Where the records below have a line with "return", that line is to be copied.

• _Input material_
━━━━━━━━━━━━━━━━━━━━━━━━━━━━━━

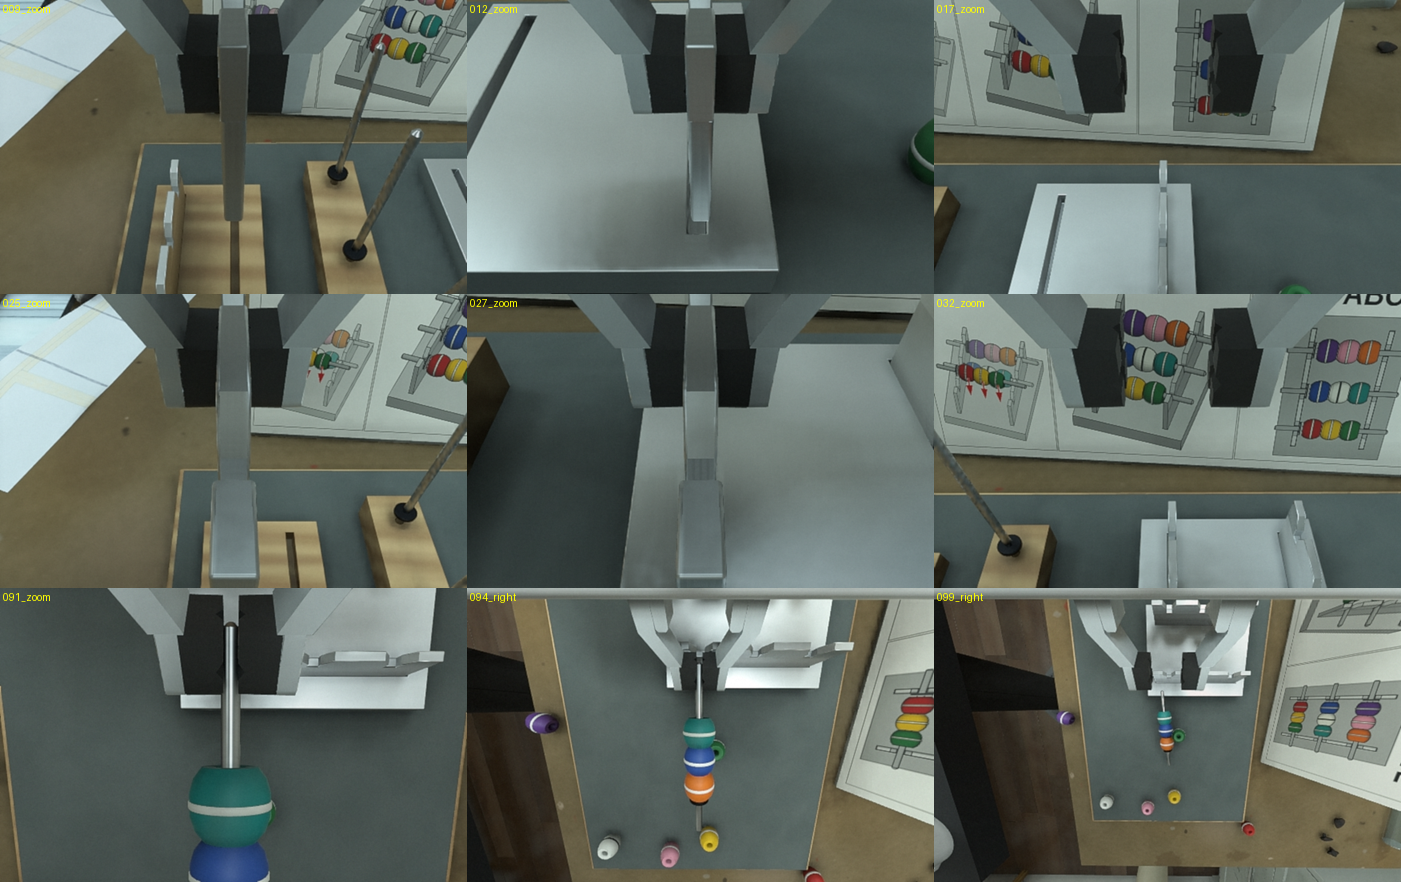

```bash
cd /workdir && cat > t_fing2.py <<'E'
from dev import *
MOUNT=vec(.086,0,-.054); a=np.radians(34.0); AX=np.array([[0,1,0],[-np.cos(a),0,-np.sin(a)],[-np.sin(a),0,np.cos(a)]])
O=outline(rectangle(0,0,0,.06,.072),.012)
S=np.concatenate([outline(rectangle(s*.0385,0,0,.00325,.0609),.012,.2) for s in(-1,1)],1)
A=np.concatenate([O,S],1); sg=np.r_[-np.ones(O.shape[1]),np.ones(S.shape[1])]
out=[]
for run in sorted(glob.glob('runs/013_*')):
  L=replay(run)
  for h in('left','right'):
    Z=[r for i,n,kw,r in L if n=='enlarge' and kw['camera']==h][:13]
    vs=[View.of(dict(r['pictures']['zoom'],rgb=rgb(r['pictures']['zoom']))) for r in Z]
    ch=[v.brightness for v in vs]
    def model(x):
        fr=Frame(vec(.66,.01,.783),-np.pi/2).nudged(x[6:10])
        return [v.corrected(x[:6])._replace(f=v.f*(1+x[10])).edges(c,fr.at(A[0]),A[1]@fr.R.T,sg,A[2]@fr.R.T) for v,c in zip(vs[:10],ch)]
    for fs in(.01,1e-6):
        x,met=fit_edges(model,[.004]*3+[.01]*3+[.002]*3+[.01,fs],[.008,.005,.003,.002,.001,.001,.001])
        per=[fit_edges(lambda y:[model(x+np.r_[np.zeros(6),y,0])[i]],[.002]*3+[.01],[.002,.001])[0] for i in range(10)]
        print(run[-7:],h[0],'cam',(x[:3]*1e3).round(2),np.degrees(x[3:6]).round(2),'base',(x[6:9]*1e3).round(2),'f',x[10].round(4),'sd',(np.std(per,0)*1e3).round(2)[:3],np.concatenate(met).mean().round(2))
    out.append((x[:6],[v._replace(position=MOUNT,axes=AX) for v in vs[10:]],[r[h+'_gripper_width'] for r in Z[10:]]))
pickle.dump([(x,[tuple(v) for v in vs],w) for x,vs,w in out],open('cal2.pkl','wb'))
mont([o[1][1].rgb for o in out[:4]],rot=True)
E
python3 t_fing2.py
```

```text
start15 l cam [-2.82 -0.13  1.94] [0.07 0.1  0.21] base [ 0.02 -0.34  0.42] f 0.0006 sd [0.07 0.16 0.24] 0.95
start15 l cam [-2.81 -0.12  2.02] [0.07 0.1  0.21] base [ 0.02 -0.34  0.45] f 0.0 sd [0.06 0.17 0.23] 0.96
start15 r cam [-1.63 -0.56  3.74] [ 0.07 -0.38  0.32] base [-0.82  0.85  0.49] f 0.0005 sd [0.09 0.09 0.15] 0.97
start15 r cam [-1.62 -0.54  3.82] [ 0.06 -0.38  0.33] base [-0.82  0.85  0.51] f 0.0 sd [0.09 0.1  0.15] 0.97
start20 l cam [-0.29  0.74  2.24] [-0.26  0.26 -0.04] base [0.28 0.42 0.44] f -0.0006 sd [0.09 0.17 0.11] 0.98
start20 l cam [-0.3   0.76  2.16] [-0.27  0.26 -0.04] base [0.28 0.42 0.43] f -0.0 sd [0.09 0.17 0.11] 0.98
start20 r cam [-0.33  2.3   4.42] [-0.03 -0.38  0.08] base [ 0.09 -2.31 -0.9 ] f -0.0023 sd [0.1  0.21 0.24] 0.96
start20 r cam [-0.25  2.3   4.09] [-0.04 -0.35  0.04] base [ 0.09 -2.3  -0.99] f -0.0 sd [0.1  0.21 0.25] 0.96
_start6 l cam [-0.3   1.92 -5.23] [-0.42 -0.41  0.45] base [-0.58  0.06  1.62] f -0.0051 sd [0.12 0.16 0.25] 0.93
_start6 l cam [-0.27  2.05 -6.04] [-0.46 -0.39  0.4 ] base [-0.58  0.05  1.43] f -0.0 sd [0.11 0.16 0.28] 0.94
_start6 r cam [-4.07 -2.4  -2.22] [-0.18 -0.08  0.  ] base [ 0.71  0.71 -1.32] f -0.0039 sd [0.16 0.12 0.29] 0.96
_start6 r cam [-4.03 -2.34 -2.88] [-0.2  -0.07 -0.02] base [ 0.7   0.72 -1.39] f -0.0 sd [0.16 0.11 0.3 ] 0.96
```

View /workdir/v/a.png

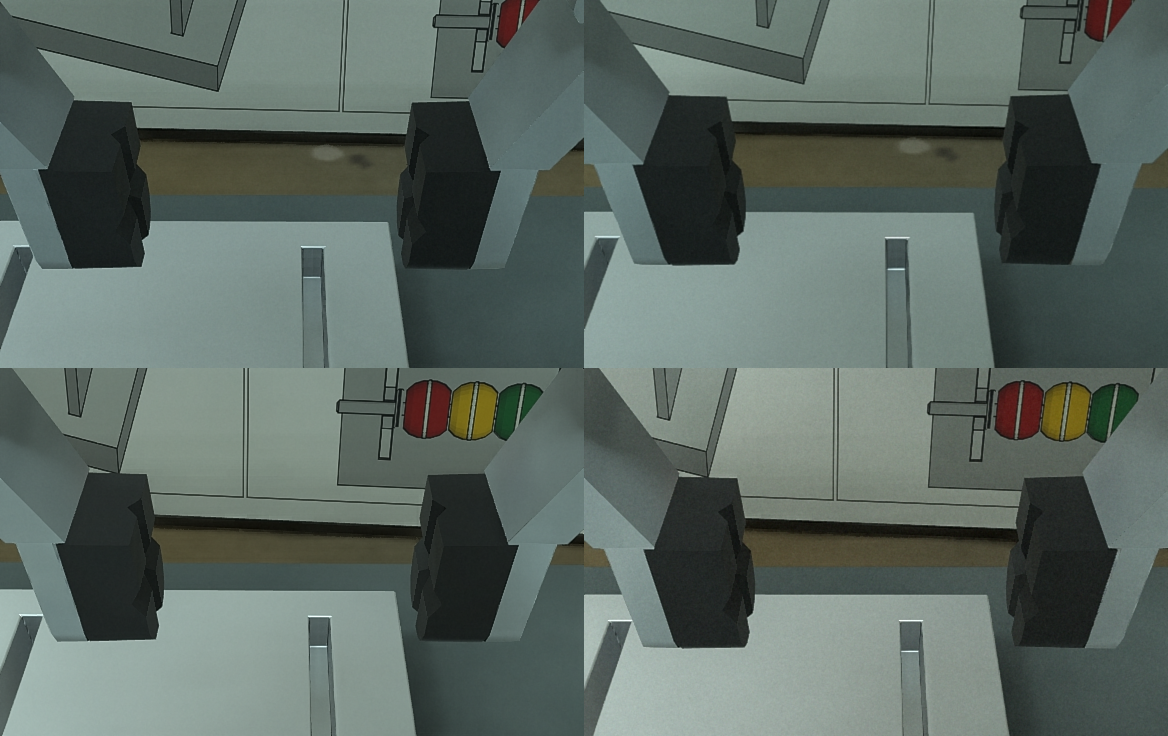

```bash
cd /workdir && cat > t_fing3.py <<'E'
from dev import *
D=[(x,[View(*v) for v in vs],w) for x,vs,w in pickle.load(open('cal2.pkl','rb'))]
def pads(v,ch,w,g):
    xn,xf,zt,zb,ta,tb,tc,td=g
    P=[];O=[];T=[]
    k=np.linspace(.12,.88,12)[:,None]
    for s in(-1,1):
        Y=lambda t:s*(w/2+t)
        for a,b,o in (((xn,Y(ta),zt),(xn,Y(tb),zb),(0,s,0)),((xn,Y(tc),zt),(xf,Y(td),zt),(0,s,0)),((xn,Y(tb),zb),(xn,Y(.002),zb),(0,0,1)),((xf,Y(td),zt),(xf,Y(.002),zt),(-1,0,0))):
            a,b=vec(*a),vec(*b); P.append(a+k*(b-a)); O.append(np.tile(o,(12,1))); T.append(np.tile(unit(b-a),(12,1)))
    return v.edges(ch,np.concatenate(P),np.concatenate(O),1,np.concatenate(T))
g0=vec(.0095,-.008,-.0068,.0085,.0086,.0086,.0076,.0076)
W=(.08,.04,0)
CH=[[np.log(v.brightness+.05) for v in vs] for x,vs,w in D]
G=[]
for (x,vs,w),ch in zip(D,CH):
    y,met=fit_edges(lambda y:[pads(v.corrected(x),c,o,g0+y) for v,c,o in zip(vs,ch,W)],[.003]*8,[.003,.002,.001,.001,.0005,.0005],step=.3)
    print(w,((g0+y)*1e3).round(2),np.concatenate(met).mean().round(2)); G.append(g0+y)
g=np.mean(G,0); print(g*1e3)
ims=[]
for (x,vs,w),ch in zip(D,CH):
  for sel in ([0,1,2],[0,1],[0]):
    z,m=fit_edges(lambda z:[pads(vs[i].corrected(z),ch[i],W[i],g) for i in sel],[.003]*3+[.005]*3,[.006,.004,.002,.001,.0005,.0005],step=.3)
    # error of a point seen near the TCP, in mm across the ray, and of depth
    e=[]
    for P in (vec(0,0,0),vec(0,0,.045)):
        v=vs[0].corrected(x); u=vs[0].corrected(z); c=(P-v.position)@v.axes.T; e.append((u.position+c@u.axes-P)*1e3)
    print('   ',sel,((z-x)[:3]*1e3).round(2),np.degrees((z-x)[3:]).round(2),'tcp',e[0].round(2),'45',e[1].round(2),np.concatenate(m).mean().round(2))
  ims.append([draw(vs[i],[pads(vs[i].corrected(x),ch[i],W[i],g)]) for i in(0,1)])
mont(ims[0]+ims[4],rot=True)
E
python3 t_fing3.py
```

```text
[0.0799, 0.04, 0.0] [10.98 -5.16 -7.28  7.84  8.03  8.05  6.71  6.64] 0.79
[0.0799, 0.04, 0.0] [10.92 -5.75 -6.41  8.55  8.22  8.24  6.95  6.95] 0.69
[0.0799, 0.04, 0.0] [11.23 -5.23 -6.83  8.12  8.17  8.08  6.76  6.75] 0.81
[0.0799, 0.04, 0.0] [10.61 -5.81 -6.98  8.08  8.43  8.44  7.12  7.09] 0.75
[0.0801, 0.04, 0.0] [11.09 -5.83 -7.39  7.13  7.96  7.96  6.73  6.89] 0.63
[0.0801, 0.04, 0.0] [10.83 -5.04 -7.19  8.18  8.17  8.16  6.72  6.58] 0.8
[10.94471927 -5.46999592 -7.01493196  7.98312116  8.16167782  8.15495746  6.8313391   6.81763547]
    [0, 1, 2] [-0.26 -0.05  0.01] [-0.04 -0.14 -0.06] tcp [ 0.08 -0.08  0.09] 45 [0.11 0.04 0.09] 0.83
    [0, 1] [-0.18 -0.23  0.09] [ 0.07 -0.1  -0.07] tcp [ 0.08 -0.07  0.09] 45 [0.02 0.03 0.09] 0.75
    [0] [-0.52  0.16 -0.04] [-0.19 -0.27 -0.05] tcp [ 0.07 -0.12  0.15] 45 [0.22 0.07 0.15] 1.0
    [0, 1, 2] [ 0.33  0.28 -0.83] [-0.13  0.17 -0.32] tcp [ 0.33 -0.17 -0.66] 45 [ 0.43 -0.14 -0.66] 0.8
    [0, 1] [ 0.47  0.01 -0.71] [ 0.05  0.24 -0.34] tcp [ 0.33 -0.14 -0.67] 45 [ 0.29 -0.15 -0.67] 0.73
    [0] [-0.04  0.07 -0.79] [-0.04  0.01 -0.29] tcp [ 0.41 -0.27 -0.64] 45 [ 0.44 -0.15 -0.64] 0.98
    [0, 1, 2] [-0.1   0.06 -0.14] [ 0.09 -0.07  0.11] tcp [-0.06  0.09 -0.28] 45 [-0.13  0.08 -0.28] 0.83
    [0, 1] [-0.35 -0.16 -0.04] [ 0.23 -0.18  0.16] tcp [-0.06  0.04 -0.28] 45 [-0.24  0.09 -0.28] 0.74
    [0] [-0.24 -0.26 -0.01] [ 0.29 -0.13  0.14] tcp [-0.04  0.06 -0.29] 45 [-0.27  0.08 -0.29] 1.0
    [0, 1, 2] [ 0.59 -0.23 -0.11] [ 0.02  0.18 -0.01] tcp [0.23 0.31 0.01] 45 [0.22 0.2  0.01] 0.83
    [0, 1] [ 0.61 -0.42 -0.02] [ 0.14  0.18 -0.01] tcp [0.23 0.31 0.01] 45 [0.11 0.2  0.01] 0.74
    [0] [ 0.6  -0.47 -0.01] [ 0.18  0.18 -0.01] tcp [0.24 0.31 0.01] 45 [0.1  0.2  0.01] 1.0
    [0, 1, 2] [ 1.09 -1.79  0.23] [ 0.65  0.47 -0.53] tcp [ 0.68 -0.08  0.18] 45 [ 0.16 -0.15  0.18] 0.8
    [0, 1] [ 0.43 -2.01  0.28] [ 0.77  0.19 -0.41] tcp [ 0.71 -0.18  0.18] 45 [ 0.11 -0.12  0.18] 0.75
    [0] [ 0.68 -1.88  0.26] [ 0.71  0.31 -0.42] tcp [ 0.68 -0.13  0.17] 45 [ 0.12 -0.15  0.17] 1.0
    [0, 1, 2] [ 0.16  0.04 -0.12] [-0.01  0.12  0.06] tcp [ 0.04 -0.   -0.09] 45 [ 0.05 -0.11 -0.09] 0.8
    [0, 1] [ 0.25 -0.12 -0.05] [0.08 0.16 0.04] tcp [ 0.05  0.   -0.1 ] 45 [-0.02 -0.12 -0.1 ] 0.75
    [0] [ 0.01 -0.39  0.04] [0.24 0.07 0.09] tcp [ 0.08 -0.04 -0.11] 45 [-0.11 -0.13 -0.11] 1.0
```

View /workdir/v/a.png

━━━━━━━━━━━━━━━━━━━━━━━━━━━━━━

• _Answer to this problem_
        return [v.corrected(x[:6])._replace(f=v.f*(1+x[10])).edges(c,fr.at(A[0]),A[1]@fr.R.T,sg,A[2]@fr.R.T) for v,c in zip(vs[:10],ch)]
    return v.edges(ch,np.concatenate(P),np.concatenate(O),1,np.concatenate(T))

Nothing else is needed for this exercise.